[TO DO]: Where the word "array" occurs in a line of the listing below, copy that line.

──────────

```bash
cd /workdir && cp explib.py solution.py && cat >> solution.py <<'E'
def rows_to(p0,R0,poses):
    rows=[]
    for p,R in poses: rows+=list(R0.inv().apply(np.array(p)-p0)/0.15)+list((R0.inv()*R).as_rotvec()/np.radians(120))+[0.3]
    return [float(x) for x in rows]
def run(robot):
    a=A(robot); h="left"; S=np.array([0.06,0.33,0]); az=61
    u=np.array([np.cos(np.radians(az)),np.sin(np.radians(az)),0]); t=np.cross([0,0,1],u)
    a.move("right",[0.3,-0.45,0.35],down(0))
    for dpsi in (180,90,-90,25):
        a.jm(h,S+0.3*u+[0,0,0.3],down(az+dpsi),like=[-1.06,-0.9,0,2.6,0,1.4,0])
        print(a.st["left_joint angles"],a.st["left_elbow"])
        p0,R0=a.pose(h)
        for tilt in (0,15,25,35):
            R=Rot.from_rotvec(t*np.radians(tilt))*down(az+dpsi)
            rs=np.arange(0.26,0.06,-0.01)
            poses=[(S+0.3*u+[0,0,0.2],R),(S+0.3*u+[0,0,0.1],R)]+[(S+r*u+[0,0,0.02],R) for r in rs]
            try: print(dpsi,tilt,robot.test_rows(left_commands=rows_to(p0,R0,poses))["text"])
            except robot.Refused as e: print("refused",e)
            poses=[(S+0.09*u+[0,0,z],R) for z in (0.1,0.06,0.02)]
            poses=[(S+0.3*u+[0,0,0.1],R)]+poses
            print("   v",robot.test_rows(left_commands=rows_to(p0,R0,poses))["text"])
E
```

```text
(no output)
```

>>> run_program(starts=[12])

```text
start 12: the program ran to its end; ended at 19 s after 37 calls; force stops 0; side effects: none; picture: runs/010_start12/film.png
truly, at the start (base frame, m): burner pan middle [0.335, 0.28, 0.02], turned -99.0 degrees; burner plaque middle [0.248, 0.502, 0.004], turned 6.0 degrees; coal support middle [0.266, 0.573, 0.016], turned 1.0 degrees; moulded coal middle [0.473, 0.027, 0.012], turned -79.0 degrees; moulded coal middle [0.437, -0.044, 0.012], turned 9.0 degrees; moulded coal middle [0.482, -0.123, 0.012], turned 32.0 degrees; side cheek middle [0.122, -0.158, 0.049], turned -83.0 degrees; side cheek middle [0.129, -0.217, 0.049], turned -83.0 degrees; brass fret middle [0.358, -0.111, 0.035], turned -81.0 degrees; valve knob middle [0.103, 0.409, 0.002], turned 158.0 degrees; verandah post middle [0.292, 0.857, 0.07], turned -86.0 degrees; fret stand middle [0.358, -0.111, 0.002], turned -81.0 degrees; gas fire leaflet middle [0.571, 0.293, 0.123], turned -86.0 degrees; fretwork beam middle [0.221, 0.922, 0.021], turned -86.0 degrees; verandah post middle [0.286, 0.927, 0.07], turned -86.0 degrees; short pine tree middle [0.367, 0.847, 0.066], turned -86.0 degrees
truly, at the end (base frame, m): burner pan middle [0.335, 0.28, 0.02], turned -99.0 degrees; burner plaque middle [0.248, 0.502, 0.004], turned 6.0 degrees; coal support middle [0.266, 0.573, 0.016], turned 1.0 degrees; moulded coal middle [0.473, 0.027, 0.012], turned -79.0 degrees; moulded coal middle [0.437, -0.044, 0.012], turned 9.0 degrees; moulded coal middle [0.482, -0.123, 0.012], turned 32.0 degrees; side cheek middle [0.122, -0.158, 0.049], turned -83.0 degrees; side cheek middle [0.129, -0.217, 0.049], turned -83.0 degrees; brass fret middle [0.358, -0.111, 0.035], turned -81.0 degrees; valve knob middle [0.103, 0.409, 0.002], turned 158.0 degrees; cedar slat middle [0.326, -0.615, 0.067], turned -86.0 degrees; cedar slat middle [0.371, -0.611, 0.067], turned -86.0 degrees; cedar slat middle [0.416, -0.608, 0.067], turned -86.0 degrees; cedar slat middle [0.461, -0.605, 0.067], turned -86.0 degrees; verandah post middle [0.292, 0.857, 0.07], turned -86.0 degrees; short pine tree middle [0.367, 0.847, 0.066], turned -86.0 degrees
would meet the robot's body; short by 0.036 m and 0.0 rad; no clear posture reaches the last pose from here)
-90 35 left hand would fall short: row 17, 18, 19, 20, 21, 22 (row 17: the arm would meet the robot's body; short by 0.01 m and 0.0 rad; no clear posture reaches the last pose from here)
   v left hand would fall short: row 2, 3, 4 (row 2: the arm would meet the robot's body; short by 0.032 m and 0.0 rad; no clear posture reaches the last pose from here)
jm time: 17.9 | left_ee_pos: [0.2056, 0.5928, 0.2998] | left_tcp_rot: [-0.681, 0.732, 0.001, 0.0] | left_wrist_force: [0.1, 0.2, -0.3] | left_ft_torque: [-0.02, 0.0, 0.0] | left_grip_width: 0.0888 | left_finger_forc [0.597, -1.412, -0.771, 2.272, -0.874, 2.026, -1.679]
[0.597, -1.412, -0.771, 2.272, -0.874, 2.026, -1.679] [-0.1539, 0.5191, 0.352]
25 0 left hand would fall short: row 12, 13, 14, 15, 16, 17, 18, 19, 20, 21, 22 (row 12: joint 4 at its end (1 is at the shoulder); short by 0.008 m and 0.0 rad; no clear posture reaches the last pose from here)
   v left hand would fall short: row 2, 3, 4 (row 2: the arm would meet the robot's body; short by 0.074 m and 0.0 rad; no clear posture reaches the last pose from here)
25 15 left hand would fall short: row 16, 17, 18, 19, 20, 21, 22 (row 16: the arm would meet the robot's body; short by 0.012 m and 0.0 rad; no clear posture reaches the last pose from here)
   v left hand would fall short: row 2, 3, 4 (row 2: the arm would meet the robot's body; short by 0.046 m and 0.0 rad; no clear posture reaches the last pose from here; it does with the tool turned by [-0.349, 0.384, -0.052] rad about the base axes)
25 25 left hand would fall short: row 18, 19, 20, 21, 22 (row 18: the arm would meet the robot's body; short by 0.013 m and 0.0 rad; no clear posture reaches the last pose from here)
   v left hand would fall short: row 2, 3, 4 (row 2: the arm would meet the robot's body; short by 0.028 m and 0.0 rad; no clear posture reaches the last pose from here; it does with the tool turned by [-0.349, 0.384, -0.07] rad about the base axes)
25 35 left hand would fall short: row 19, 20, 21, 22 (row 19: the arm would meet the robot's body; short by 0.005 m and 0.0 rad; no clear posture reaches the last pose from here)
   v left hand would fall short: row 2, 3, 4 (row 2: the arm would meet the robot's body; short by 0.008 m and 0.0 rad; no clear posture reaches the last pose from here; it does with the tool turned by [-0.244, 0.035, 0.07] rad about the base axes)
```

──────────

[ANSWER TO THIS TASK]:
    for p,R in poses: rows+=list(R0.inv().apply(np.array(p)-p0)/0.15)+list((R0.inv()*R).as_rotvec()/np.radians(120))+[0.3]
    a=A(robot); h="left"; S=np.array([0.06,0.33,0]); az=61
    u=np.array([np.cos(np.radians(az)),np.sin(np.radians(az)),0]); t=np.cross([0,0,1],u)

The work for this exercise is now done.